Speaker
Description
During the $3^{rd}$ LHC Long Shutdown (LS3) that will take place in the years 2026-2030 the three innermost layers of the ALICE Inner Tracking System (ITS) will be replaced by a truly cylindrical tracker (ITS3) consisting of Monolithic Active Pixel Silicon (MAPS) sensors in a 65 nm technology.
A thickness reduction to 50 µm will allow the bending of silicon sensors to realize a semi-cylindrical self-sustaining half layer. Therefore, a very low material budget (0.07 $X/X_{0}$ per layer) will be achieved thus improving the tracking capability and efficiency at low transverse momentum ($p_{T}$ < 0.1 GeV/c) by a factor of two.
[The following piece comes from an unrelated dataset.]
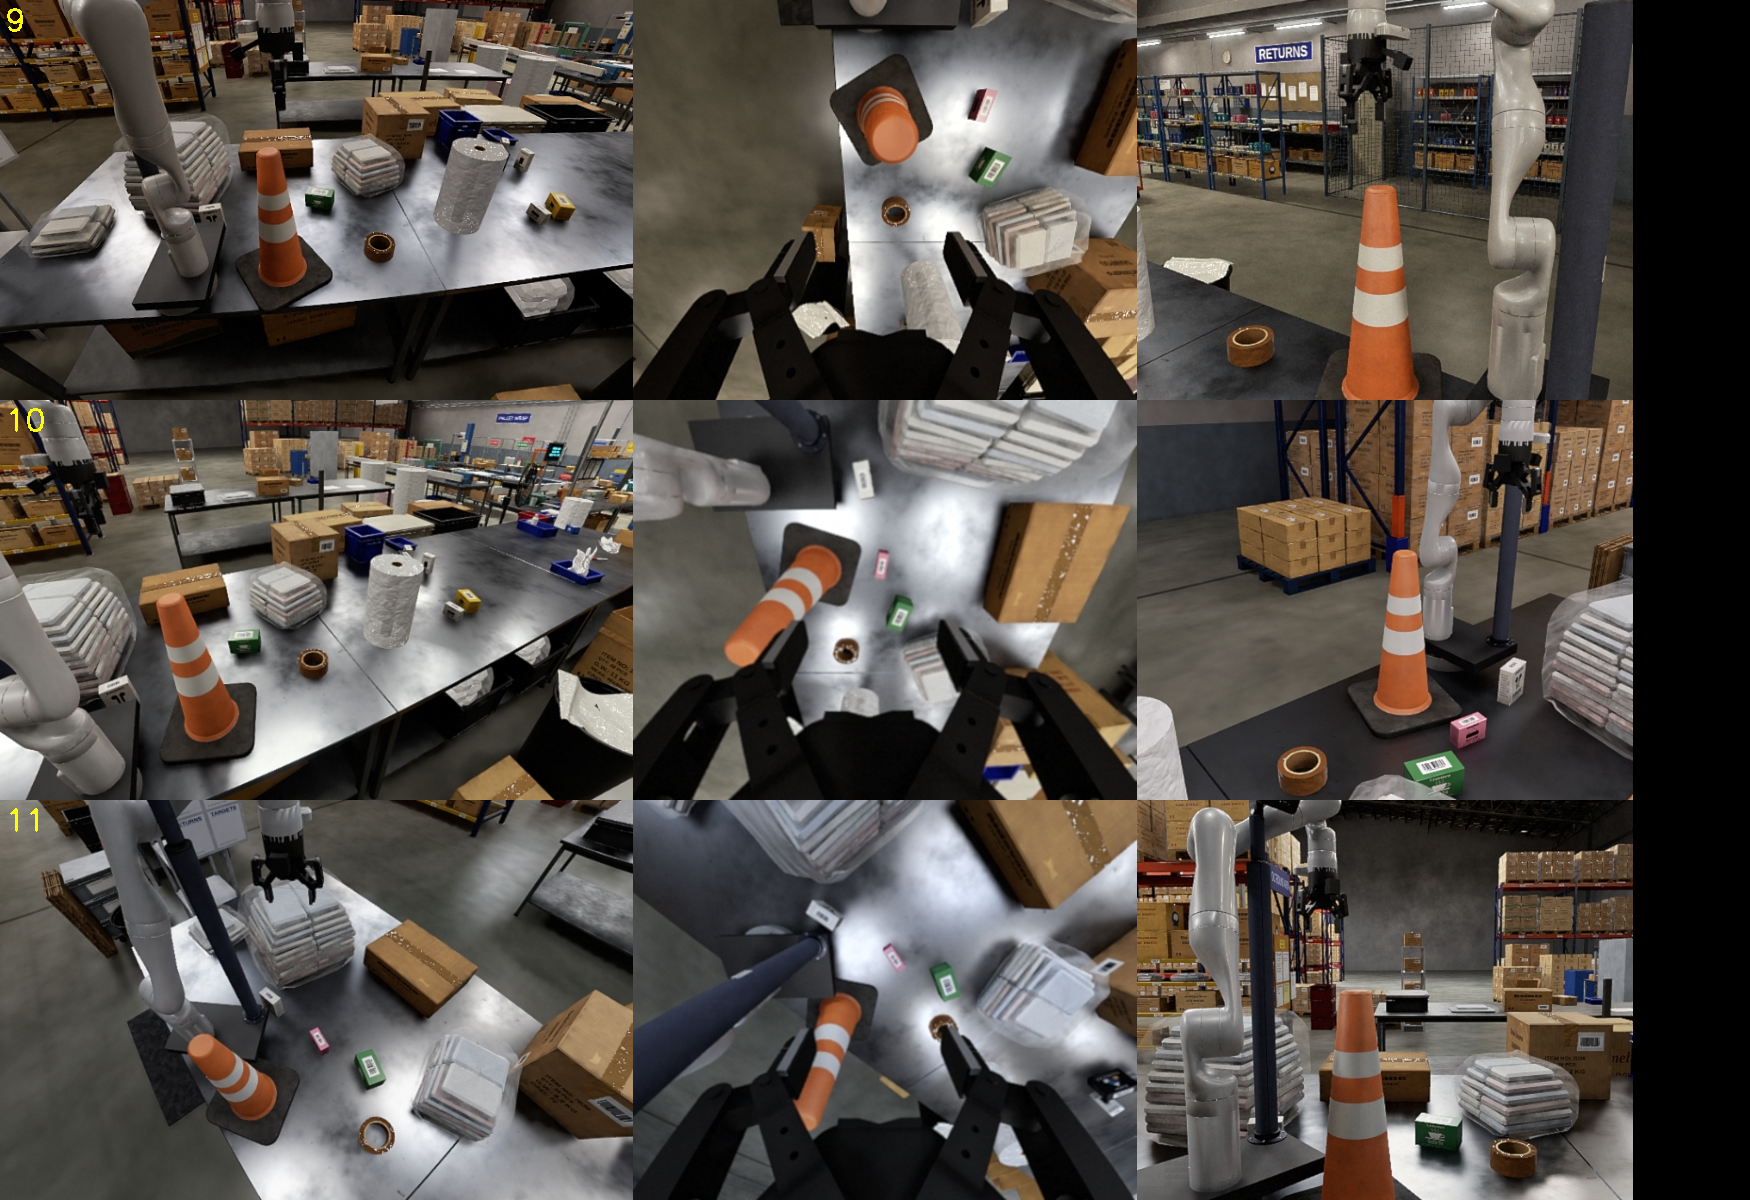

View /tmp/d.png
An Analog Pixel Test Structure (APTS) has been developed by the ALICE and CERN R&D in the context of the Multi-Layer Reticle 1 submission to validate the candidate technology. It consists of a 6 x 6 pixel matrix with 10, 15, 20 and 25 µm pitch characterized by a low dose n-implant in the epitaxial layer near the collection diode. Two different output buffers have been developed: one based on a high-speed individual operational amplifier (APTS-OA) that allows to explore timing performance, and a classical one based on source-follower stage (APTS-SF).
Test beam campaigns have been performed at the CERN-SPS facility (120 GeV/c particles) to investigate the APTS-OA using ALPIDEs as tracking planes and an APTS-SF as trigger plane.
In this contribution, timing measurements indicating 63 ps time resolution, a detection efficiency exceeding 99%, together with the ongoing activities will be presented to demonstrate the suitability of the technology to the ITS upgrade requirements.
Moreover, due to the different characteristics of the telescope planes a particular focus on the integration readout systems will be shown.